How well do narratives help inform your perspective?

Disclaimer

AnalystLowTarget is a tool utilizing a Large Language Model (LLM) that ingests data on consensus price targets, forecasted revenue and earnings figures, as well as the transcripts of earnings calls to produce qualitative analysis. The narratives produced by AnalystLowTarget are general in nature and are based solely on analyst data and publicly-available material published by the respective companies. These scenarios are not indicative of the company's future performance and are exploratory in nature. Simply Wall St has no position in the company(s) mentioned.
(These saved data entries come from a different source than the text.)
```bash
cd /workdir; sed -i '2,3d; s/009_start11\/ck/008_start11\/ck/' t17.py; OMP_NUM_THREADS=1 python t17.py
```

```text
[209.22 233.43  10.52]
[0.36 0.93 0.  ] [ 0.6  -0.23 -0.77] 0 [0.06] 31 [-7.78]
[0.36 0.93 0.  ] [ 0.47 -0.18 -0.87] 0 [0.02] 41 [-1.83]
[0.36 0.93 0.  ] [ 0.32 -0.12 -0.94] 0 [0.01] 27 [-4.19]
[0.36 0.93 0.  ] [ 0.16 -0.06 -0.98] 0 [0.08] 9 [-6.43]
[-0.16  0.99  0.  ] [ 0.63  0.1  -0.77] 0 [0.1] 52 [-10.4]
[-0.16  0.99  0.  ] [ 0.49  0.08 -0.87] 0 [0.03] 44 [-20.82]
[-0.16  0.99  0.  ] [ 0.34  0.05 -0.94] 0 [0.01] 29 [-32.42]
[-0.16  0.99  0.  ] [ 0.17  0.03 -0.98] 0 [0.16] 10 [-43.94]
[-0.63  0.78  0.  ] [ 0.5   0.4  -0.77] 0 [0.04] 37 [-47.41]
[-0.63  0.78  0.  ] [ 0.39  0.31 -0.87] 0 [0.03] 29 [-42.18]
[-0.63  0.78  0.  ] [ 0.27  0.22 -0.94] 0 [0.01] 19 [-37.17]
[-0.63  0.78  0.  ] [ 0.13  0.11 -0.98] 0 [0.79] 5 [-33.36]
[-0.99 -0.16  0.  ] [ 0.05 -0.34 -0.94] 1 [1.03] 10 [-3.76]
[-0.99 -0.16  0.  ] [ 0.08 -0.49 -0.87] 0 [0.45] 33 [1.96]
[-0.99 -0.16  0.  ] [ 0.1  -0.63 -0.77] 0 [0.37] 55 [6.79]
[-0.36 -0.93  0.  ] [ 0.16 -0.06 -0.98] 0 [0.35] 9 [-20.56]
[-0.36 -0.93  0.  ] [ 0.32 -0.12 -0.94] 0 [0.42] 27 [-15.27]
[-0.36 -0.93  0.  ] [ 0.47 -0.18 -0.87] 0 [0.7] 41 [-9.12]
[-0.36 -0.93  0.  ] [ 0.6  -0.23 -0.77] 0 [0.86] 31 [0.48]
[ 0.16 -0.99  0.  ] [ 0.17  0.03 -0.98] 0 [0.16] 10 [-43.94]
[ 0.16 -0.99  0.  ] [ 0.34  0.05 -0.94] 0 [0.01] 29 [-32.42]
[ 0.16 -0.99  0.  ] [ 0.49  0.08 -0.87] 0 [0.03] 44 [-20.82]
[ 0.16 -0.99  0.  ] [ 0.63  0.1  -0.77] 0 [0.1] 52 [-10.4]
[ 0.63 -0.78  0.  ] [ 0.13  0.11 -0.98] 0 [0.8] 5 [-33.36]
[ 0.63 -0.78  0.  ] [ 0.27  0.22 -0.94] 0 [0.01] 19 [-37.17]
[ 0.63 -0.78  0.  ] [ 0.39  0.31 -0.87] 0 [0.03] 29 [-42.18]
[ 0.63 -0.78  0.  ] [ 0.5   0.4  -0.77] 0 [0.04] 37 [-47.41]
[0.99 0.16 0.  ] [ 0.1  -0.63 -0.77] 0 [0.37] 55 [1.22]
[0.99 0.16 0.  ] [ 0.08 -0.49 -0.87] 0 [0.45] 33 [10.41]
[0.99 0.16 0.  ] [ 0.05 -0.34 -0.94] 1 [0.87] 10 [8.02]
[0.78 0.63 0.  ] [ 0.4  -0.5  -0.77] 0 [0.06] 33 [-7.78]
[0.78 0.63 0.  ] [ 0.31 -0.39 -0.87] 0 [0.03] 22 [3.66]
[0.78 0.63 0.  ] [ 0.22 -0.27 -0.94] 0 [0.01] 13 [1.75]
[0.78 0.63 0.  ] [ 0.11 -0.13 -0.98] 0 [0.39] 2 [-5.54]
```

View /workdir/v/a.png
Simply Wall St may provide the securities issuer or related entities with website advertising services for a fee, on an arm's length basis. These relationships have no impact on the way we conduct our business, the content we host, or how our content is served to users. The price targets and estimates used are consensus data, and do not constitute a recommendation to buy or sell any stock, and they do not take account of your objectives, or your financial situation. Note that AnalystLowTarget's analysis may not factor in the latest price-sensitive company announcements or qualitative material.